Today, I went down the path of "I'll just look up doctors who might specialize in interpreting my diagnosis." The next red flag was, "I'll stop at noon." Followed by, "I'll stop soon." I stopped searching at 1:30. Right now I'll take this as a victory, since in the past I would search for an entire day. My OCD perfectionism is jumping up and down and yelling about "You screwed up by doing research, therefore do more research to numb yourself to this abject failure," but I still stopped.

I have some anxiety surging through, knocking me around, but I want to learn how to tolerate this, because the difficulty of health anxiety is that something can go wrong with our bodies, and sooner or later I will have to deal with some sort of illness or pain. I'd like to be able to think clearly about what to do. I am sobered by the effect my OCD crisis had on me in 2006, and how the health problems that were intertwined with my anxiety scare me by sheer association with that suffering.

I remember the first time my therapist suggested I have compassion for myself and all I went through. I was baffled. I can sense such "all or nothing thinking" ingrained in me--either research all the time until I'm completely certain, or flee from all information and all problem solving. And no matter what I choose, I will be wrong according to the OCD and my old beliefs of my worthlessness.

Wednesday, May 26, 2010

What is different now?

I saw a headline about one of my health obsessions yesterday, and I felt forboding and fear, remembering the erosion of my functioning and my life in the summer of 2006, when my OCD went unchecked, went by leaps and bounds. What is different now? When I'm vulnerable it's hard to remember the changes. I don't want to ever go back to the pain I felt then. I'm afraid of even the memory of that year, afraid it will suck me back in, that I am the hopeless defective person the OCD told me I was.

We are vulnerable creatures. We can be hurt, and die. This makes my heart heavy, and the OCD is more than willing to rush in and tell me if I just try hard enough, I can make myself completely safe. The perfectionism is bearing down and taunting me, and demanding I resolve my confusion about this health issue, even if there isn't any definitive evidence or answer. There's a lot of discussion in the medical world about "evidence based medicine" but sometimes the evidence is lacking or not clear cut. I hate this. My urge is to start researching, but I would be taking my sanity into danger by doing that. Researching is part of what gave the storm of anxiety such power in 2006.

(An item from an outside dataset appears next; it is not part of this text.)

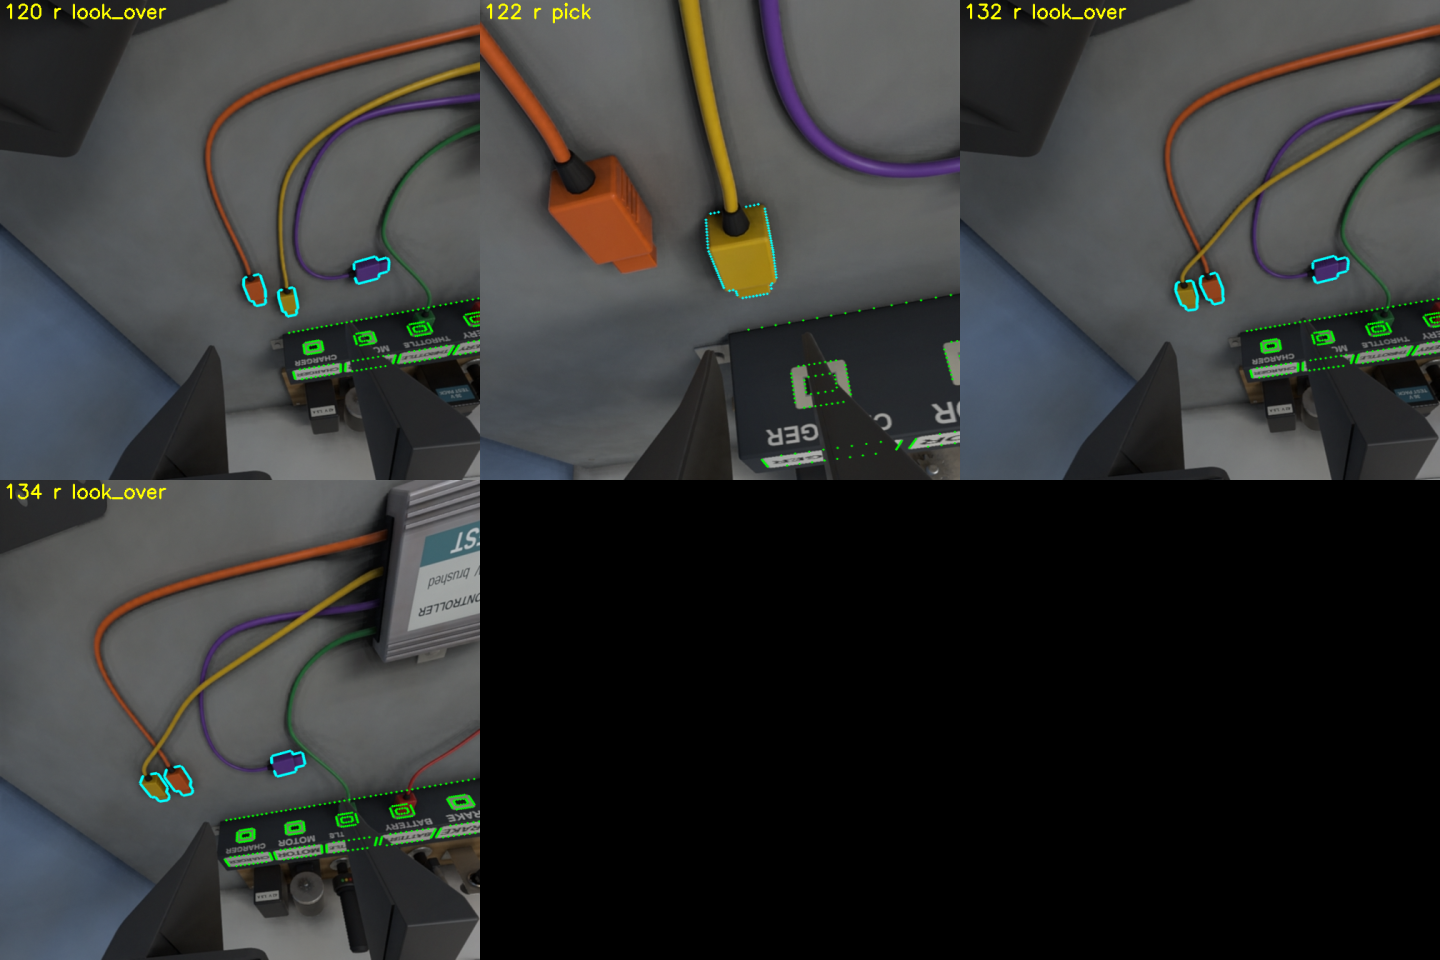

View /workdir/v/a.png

And the deeply stubborn beliefs bubble up. "If you hadn't started Exposure Therapy , you would've researched this definitively and known what to do, but no, you stopped researching. What kind of fool are you? Obviously worthless, negligent, defective." All the old stuff. I need the possibility of grace, the hope that I am loved, that even if I am a fool, I am forgiven. The uncertainty about how to proceed with my medical issues is painful enough without this sense of being on trial, obsessive interrogation of my every move.

Tuesday, May 25, 2010

Do I have to go? Bladder fears and OCD.

bathroom light 35mm

I've observed that my ocd obsessions can recombine with each other, and persist over many years. At age 8 or 9, I became hypersensitive to any sensation of pressure in my bladder. I'd get up multiple times to make sure there was not a drop left in me, because I had the obsessive thought that I wouldn't be able to fall asleep if I didn't. When I went away to college, I had a room mate who was swigging cranberry juice in hopes of warding off a bladder infection. I'd never heard of bladder infections, and my ocd was immediately hooked. My fear of a full bladder melded with fear of getting a bladder infection.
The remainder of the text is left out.